Embalming started during the civil war, when people wanted bodies back. So undertakers maybe were a little crazy, because they dealt with a lot of arsenic.

Was Tumbleweeds set in a specific year, or was it explicitly before or after the civil war?

I really can’t handle that second cup of coffee.

I think that’s the best answer.

The problem I have with this interpretation is that the logical response from the Sheriff, then, should have been “I get it, I get it!” rather than saying he can guess. The actual response still suggests to me that the reader ought to be able to fill in the blank on the location.

Yup. Mellowed out with some antihistamines, and it’s all better now.

This Tumbleweeds…it is deep…

How about someone post the ones before and after? I saw one of them for sale at some site. It looked like from the same week.

On what do you base that? Embalming has been happening to important people since ancient Egypt. Are you saying embalming only started being done to average Joe’s during the Civil War?

I guess the cartoon just means we should know it’s Boot Hill, since that’s the obvious place there would be a fast-food level throughput of bodies needing a mortician’s services.

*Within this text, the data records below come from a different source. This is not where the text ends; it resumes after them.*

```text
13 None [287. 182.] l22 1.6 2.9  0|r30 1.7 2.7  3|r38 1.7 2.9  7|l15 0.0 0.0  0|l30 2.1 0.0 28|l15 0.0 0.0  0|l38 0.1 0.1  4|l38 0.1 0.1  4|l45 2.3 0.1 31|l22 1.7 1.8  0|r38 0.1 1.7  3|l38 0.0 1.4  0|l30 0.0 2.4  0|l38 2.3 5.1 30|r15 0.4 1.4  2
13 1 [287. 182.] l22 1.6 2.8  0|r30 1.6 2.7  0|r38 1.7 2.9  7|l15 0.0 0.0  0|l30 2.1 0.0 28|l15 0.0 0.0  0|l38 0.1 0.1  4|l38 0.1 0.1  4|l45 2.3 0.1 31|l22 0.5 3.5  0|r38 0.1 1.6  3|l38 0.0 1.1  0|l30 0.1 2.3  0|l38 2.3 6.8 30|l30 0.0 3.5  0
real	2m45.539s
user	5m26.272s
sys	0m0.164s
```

And cure for insomnia because…hey! Print strips are written by addled old fuckers! Stop asking questions!

Har har!

No specific year, just “The Old West.”

If you wanted to play Sherlock Holmes games, you could… There are references to Abraham Lincoln’s death, so it’s after the Civil War. There was one reference to Custer and Little Big Horn, as the news was being spread as an early rumor, so that nails the date down.